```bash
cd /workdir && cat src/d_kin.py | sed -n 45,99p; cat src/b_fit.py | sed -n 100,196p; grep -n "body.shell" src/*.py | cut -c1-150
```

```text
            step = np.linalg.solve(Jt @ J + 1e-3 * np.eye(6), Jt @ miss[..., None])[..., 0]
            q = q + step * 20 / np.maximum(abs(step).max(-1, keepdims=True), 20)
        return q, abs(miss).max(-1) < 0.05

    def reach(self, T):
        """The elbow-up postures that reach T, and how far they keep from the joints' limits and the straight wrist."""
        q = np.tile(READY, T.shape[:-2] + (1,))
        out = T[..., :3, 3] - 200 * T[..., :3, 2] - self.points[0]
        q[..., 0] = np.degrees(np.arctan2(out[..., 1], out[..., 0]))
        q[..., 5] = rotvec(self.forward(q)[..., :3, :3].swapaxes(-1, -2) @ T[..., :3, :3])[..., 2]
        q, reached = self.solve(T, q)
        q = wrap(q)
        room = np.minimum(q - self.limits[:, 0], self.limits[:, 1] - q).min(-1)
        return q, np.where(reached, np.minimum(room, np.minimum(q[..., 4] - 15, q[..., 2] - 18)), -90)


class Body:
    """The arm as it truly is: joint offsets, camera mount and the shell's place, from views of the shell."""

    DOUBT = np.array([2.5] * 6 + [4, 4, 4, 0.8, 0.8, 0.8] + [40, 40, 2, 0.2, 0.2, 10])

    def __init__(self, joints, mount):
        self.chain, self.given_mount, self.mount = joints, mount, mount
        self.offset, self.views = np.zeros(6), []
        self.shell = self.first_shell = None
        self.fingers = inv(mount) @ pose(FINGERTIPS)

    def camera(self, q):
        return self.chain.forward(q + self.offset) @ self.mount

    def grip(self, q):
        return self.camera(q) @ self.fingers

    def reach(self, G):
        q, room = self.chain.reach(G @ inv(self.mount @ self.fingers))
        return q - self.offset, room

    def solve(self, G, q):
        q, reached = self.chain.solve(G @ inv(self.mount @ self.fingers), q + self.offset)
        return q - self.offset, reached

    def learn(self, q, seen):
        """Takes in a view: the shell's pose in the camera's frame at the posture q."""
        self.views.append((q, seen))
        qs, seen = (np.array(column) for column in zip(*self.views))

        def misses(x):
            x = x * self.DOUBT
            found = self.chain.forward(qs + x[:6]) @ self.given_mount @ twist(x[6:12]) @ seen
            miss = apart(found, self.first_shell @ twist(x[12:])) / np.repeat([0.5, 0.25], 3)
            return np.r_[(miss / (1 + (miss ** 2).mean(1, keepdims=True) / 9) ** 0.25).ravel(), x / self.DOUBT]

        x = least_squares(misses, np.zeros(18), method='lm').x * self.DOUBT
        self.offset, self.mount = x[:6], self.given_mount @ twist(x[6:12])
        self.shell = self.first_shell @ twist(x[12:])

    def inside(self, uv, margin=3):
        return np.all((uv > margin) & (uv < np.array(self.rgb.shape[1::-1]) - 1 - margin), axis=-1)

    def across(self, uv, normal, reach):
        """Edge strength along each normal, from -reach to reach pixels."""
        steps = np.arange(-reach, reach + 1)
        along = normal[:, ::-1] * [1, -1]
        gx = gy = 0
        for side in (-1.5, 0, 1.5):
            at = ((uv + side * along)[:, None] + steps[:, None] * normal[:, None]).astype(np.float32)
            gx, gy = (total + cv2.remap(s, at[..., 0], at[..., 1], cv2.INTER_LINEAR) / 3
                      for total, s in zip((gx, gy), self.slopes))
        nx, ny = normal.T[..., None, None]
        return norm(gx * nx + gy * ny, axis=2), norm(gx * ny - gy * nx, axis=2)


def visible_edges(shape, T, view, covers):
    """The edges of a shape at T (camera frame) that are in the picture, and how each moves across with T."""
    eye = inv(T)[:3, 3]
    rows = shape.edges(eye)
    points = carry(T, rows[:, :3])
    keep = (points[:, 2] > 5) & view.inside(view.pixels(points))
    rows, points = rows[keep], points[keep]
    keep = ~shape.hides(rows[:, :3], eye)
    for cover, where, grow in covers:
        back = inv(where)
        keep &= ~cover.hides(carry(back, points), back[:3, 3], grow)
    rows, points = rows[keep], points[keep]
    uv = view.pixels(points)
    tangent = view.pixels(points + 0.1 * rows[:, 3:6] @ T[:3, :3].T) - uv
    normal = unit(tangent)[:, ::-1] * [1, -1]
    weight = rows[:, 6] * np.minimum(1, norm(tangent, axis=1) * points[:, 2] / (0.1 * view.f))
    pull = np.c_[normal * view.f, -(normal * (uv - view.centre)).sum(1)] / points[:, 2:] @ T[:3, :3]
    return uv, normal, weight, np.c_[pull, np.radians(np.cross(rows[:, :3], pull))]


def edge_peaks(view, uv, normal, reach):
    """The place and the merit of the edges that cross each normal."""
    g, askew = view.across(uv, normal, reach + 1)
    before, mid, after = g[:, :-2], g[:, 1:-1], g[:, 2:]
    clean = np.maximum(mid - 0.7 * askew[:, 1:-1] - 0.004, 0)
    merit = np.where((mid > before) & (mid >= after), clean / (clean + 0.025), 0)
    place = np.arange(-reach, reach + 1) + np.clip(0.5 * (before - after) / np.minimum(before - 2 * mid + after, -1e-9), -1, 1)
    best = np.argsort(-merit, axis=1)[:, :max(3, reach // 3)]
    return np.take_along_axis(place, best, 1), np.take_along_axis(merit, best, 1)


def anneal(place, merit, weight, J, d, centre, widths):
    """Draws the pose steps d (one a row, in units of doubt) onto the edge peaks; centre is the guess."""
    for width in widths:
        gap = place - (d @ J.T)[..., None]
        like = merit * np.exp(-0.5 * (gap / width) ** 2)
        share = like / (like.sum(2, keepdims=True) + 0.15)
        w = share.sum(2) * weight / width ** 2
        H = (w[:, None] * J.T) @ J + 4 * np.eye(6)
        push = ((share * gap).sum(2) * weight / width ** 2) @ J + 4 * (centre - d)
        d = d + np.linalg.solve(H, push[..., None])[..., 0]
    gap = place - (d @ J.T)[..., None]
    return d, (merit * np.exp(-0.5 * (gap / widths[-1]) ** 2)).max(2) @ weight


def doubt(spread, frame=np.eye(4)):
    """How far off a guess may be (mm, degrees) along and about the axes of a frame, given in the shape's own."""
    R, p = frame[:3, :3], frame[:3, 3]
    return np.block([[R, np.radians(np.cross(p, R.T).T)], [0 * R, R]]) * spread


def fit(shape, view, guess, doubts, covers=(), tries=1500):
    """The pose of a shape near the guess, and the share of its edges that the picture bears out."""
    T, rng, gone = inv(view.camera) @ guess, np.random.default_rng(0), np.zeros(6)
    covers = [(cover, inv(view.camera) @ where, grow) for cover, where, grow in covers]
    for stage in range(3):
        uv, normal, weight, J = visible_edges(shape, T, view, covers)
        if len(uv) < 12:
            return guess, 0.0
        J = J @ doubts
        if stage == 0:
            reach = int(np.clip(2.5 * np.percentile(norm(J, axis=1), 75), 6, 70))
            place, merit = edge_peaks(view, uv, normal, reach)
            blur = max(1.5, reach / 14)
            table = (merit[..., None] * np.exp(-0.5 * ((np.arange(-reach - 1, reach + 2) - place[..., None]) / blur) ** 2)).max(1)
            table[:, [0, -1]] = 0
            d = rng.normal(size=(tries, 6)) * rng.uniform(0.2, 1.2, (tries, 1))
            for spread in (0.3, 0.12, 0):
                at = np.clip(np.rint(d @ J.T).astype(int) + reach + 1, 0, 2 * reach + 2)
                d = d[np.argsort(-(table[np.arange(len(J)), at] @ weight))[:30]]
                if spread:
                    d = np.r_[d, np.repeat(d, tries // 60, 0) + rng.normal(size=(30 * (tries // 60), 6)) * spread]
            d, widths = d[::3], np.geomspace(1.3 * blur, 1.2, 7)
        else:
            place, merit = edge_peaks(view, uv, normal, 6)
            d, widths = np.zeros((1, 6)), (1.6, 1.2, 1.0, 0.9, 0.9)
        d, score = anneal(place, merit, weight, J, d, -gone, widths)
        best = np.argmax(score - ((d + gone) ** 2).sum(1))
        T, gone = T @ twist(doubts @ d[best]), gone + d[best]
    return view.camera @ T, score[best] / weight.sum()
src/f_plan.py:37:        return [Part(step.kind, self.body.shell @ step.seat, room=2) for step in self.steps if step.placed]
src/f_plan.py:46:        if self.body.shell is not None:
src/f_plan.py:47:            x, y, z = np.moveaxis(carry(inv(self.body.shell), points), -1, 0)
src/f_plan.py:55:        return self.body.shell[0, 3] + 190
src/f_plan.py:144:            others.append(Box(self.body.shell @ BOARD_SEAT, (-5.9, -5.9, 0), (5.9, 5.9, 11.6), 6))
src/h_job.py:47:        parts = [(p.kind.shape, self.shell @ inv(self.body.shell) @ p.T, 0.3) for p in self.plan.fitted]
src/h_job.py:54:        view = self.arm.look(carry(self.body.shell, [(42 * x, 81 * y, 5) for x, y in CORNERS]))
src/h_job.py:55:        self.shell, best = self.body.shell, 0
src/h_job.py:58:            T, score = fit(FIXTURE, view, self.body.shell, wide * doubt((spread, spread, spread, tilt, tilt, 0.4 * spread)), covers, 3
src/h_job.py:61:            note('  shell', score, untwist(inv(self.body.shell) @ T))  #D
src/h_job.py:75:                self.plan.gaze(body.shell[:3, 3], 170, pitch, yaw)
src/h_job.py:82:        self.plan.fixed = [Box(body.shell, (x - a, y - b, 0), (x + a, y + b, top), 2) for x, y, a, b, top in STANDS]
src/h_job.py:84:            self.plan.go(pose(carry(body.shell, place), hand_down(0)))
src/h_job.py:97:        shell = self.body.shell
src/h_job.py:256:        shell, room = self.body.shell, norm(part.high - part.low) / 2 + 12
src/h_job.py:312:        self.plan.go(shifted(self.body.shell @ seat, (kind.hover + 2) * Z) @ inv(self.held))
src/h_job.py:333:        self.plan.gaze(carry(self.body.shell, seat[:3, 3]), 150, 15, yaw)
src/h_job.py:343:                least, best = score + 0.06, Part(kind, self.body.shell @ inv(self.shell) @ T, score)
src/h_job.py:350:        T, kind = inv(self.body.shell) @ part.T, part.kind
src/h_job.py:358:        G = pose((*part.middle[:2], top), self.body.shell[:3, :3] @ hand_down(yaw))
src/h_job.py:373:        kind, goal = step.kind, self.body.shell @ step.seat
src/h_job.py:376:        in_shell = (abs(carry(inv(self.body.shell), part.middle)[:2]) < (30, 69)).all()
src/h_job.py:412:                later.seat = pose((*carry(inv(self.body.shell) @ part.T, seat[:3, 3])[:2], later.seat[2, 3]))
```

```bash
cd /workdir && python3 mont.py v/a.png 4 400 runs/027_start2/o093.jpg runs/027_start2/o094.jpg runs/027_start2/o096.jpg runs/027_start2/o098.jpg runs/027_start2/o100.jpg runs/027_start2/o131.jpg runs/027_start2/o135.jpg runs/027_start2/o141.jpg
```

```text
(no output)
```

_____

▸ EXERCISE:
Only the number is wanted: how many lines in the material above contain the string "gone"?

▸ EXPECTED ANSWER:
4